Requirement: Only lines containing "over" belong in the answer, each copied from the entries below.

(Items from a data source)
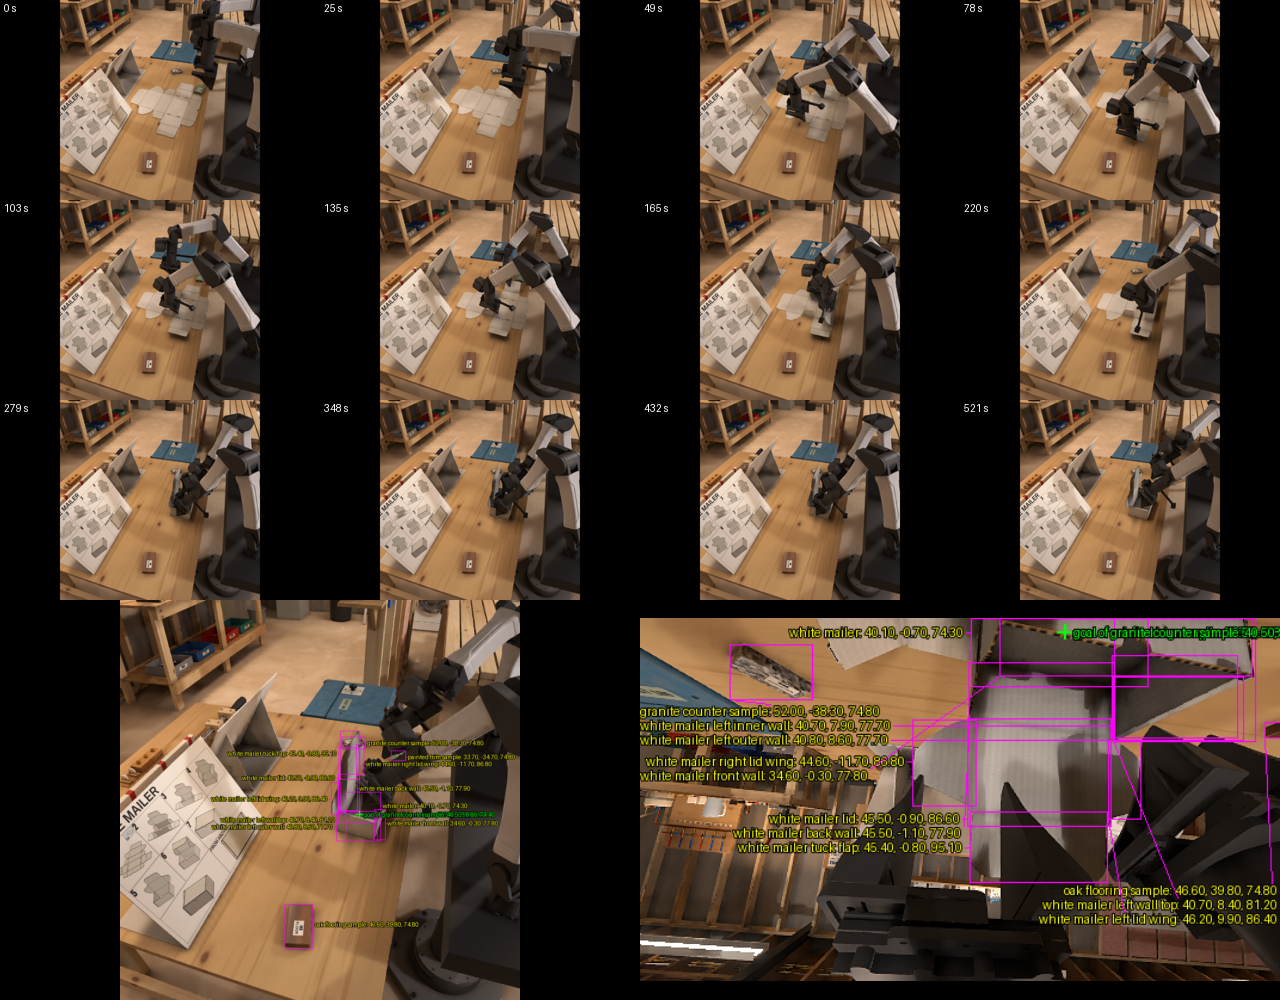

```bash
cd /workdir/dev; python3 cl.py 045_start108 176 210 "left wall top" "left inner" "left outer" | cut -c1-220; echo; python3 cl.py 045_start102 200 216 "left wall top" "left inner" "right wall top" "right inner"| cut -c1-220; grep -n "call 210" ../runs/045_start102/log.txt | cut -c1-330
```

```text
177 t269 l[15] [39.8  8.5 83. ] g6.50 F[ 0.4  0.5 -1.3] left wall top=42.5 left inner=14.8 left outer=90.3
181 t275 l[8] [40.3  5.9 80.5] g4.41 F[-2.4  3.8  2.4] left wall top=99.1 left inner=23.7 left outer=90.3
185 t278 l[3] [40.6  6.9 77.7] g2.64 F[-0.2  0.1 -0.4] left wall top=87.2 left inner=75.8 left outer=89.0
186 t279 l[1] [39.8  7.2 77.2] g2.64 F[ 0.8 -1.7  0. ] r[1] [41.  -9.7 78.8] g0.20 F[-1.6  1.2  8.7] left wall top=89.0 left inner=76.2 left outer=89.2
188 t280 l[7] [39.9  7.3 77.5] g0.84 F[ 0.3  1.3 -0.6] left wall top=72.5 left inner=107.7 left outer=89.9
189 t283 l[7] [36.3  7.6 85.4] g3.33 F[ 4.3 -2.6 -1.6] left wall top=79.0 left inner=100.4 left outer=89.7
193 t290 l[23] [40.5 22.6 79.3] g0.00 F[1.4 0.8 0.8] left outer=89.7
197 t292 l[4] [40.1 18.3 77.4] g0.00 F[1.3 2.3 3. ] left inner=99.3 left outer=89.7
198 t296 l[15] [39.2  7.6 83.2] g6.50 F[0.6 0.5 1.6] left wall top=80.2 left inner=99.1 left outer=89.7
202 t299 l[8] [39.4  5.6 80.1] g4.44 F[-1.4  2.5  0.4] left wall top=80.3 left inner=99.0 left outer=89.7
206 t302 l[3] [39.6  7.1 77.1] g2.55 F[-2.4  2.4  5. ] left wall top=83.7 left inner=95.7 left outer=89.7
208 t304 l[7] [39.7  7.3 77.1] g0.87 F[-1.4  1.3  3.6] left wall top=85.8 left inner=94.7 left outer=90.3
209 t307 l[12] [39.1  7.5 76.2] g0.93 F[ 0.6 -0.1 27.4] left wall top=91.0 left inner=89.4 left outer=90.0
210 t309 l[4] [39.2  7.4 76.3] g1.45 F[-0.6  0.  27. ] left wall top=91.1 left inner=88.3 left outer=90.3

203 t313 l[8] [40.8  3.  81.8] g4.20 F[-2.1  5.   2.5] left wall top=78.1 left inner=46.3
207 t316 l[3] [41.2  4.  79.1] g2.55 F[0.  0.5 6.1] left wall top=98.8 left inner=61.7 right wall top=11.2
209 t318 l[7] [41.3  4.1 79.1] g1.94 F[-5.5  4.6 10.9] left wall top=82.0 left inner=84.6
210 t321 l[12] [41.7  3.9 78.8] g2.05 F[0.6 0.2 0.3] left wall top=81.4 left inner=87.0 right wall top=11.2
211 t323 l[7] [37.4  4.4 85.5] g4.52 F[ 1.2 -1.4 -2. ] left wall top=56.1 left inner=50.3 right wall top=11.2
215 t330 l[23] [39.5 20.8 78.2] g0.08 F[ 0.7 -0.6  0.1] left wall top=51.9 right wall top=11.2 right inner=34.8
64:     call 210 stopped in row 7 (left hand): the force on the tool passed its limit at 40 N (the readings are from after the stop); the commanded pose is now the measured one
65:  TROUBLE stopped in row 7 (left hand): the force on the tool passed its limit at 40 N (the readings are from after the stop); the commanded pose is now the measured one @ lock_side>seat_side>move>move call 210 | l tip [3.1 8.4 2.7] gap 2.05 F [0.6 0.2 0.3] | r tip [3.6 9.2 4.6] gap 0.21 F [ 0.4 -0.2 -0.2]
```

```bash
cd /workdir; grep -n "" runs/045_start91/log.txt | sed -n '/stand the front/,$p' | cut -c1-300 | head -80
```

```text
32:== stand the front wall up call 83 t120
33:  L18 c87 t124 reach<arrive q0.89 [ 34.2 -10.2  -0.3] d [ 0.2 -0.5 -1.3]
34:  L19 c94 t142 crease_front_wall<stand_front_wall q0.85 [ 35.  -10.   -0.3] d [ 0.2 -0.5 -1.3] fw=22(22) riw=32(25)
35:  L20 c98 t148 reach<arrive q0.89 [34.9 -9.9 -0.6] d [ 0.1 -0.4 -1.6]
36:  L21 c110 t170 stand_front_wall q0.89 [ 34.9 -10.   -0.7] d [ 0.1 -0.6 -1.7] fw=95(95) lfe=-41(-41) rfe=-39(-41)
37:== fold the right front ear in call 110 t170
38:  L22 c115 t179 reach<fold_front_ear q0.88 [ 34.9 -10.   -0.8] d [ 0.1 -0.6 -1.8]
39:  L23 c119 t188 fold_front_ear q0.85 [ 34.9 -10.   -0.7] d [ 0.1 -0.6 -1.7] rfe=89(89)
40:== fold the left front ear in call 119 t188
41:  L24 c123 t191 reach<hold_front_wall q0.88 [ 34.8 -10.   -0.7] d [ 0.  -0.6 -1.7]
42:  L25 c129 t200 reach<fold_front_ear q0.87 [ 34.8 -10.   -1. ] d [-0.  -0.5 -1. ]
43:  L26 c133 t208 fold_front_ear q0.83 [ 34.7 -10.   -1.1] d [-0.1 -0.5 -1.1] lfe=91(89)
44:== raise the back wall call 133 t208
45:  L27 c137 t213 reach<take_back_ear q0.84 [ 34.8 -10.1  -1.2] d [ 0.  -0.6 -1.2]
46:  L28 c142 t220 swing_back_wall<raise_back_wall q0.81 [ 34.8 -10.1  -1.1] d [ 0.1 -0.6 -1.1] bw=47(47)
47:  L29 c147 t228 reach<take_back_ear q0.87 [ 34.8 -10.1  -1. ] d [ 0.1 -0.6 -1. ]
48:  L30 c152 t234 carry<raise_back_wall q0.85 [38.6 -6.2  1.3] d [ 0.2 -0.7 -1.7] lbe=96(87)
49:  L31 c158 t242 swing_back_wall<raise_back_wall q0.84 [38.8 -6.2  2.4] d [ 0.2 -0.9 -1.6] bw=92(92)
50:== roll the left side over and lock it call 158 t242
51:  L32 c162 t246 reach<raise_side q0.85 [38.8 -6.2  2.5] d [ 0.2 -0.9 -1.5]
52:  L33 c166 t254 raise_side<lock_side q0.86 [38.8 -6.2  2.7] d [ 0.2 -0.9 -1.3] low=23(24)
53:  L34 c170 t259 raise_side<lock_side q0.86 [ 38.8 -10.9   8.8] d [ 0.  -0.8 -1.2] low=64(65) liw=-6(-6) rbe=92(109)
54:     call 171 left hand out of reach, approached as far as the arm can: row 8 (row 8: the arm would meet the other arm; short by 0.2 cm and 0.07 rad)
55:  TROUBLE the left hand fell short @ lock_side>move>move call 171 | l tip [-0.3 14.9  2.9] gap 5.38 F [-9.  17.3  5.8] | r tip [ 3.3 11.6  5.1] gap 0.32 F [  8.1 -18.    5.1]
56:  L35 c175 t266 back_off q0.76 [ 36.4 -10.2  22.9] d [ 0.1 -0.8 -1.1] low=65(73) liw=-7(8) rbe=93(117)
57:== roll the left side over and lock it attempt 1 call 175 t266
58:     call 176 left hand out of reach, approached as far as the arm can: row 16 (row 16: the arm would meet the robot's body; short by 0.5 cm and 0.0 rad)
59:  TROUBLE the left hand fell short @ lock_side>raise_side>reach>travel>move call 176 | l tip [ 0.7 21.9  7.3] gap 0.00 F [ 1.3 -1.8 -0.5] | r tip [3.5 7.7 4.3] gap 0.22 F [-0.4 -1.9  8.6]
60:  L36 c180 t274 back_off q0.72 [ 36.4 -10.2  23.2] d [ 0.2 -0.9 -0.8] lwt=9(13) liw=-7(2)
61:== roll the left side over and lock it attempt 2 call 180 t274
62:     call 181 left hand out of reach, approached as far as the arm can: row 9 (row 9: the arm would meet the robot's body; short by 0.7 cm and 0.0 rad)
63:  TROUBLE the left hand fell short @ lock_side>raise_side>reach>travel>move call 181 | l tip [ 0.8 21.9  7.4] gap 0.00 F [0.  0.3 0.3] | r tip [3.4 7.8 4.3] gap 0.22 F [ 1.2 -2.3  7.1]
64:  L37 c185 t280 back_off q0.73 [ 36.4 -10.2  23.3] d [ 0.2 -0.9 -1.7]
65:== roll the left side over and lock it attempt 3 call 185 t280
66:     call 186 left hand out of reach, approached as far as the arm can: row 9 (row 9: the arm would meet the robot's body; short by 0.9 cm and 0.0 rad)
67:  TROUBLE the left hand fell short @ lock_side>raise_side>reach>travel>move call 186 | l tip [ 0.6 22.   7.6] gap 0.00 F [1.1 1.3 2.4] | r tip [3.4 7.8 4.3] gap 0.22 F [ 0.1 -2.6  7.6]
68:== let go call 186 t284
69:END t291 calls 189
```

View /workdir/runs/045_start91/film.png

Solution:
50:== roll the left side over and lock it call 158 t242
57:== roll the left side over and lock it attempt 1 call 175 t266
61:== roll the left side over and lock it attempt 2 call 180 t274
65:== roll the left side over and lock it attempt 3 call 185 t280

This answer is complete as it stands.